И главным их обещанием было обещание дороги. А на ней ты мог встретиться с кем угодно: кто все эти люди, поднимающиеся с тобой по трапу в салон самолета, где учатся эти дети, и почему я их не видел раньше на нашей маленькой земле? В какие края разъедутся они, приземлившись в Москве, что везут с собой, что интересного их ждет? 

У некоторых, наверняка, впереди такие солнечные и радостные дни, которые показывают только в кино. И там, у ласково шепчущего теплого моря, у них будут настоящая честная дружба, песни у ночного костра и какой-нибудь благородный поступок. Они обязательно накажут подлеца и влюбятся в красивую загорелую девочку, чтобы потом из своего неизвестного далёка писать ей письма с красивой маркой и штампом «АВИА» на конверте.

Меня же родители разнообразием мест не баловали. И в очередной раз ждал меня не новый берег, не загадочный полустанок с травой по пояс, не подвиги, не подлецы и не загорелые девочки – в мое село поезда не ходили, и самолеты туда не летали. Оно лежало, отделенное от мира километрами и годами, затерянное в воспоминаниях всех мертвых и живых, оставшихся на сельском погосте и раскиданных по всему свету мечтой, жадностью или обстоятельствами.

И память, поезда, самолеты, люди начинают мотать кино каникул назад: и вот снова я здесь, на краю земли, вместе с чемоданом, полным налитых душным солнцем светящихся груш, в котором я всегда вожу с собой запах сена и чернослива, пропитанного дымом в короткие ночи под звездным небом, когда отблески огня и жар тлеющих углей ложились на морщинистое лицо деда, вкусно дымившего скрученной корявыми пальцами самокруткой.

И с каждым годом, по мере взросления, село наполнялось для меня все большими смыслами – романтическими и житейскими. Оно зависло где-то там, между полным белоснежных кучевых облаков синим бездонным небом и землей, томившейся своим плодородием. Она жарко дышала в лицо зрелыми хлебами и травами, и была теплой, влажной и душной, как женщина под легким ситцевым платьем, с головой под белоснежным платком и босыми ногами, встречавшаяся у каждой из его безымянных дорог.
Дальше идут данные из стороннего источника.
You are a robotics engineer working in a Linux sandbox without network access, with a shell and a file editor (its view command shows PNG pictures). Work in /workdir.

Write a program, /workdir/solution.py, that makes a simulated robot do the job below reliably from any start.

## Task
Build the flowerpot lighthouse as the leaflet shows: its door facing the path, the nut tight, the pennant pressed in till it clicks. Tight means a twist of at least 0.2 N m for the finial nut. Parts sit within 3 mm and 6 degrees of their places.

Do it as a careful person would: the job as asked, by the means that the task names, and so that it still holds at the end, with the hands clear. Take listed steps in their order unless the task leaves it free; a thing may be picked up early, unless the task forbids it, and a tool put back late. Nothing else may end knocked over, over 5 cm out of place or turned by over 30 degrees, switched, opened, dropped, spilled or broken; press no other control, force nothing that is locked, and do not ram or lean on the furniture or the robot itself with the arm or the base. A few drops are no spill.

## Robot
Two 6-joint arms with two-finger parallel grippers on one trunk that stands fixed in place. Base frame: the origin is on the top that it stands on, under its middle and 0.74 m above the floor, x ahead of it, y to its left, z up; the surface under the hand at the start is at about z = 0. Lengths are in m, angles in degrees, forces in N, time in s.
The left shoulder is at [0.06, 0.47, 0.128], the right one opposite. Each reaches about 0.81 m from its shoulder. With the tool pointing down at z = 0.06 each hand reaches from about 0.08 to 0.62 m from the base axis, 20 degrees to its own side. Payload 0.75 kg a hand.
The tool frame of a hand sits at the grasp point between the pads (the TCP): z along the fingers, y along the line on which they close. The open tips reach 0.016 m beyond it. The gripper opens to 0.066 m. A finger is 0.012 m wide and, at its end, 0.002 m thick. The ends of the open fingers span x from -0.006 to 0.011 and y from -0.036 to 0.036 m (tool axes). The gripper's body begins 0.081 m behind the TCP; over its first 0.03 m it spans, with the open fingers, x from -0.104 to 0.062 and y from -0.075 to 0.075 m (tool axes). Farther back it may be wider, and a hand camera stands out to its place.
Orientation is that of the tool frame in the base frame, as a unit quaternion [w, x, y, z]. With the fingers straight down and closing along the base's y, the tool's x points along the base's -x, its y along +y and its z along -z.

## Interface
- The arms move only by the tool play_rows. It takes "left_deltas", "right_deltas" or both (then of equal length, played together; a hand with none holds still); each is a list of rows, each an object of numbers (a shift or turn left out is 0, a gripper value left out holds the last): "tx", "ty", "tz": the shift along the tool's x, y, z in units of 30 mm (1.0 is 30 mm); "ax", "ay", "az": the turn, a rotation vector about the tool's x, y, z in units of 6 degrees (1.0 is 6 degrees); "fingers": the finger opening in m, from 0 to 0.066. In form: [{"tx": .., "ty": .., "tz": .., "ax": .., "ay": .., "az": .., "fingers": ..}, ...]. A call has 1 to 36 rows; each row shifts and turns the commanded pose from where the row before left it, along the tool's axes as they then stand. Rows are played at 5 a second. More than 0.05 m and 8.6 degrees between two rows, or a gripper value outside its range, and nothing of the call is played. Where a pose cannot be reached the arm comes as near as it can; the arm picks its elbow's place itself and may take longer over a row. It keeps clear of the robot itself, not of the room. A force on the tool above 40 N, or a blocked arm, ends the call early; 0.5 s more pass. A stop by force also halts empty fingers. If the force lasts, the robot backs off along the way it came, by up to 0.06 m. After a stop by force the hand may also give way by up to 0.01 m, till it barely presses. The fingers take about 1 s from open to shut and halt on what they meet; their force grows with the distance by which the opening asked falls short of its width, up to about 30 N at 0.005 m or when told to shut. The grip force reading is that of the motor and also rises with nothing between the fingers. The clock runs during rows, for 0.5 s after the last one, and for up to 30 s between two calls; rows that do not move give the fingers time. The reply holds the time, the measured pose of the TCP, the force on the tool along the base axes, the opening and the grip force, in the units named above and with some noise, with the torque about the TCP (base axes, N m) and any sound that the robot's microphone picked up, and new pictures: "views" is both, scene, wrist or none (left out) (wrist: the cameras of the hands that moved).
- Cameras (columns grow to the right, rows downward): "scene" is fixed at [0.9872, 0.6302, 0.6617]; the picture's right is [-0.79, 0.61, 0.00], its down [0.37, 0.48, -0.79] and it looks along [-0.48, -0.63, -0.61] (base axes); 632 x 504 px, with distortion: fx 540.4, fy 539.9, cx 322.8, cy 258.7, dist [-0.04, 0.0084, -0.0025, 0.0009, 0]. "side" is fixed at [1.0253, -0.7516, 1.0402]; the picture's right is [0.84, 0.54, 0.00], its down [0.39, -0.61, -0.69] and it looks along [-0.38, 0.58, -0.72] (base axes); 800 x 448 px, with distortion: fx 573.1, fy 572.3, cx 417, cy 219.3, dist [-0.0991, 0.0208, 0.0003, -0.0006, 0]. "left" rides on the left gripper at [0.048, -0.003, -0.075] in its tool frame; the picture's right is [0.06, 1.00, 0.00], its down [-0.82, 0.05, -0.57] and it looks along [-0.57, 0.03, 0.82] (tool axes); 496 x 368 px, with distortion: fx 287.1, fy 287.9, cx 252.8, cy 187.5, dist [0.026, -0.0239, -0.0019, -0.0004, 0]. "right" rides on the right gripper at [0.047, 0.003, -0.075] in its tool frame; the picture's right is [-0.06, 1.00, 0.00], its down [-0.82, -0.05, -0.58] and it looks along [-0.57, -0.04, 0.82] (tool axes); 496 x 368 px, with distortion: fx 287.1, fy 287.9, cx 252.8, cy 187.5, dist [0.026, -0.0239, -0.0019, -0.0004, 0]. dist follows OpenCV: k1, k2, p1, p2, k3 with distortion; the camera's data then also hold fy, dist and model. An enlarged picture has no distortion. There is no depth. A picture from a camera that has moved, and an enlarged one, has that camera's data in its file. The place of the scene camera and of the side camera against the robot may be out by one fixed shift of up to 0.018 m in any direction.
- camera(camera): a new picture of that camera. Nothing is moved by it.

Оно встречало меня сиротливо пустующим в вечерний час кладбищем на краю села, где в листве старых тополей еще звучали слова почивших родных, где земля еще была полна памяти о мертвецах, которые здесь, уходя, напоследок оставляют богатый стол. Оно ждало меня пропахшими дымом дедовских газет комнатами, скрипом половиц, звоном мокрой цепи, летящей в прохладную, жуткую тьму колодца. Оно недоверчивым котом, вернувшимся из неизвестных далей, наблюдало за мной с балок крыльца, и сохло на раскрасневшейся щеке влажным беззубым поцелуем бабушки. А на коленях моих все еще живут шрамы летних царапин…

После встречи с Богданом Хмельницким, гордо стоящим со своей булавой на площади возле железнодорожного вокзала в городе Хмельницкий, отец, махнув рукой на экономию и мамины слабые возражения, решал воспользоваться услугами такси. Широкозадая «Волга», поглотив в свой багажник чемоданы, наполненные рыбой, банками с икрой и подарками для многочисленной сельской родни, отправлялась в путь по узкому шоссе, неровно бегущему среди полей и посадок, все ближе и ближе к родной земле моих предков.

И, наверное, чуть сильнее начинали биться родительские сердца, когда «Волга» сворачивала с асфальта на проселок, и по сторонам пробегали хаты, в каждой из которых жили те, с кем у родителей были связаны какие-то воспоминания, – люди хорошие и не очень, щедрые и жадные, совестливые и подлые.

И наверняка отцу, сельскому босяку и хулигану из многодетной семьи, которому добрые люди прочили тюрьму и ничего хорошего, будет особенно приятно с карманами, полными честных и трудных денег, с опытом, который и не снился оставшимся здесь, приехать, пройтись по селу в своей черной форме, угостить своих пропитых и искореженных неблагодарным трудом друзей детства и юности. С трактористами, с которыми он в юности учеником и прицепщиком испахал не один гектар своей щедрой родины, он будет сидеть в прохладном, пропахшем бочковым пивом буфете, будет угощать их водкой, пивом или коньяком, заставшим еще времена брежневского царствования, будет травить моряцкие байки, обращаться ко всем «братишка» и удивлять всех собравшихся разнообразной красной рыбой – приветом далекого полуострова.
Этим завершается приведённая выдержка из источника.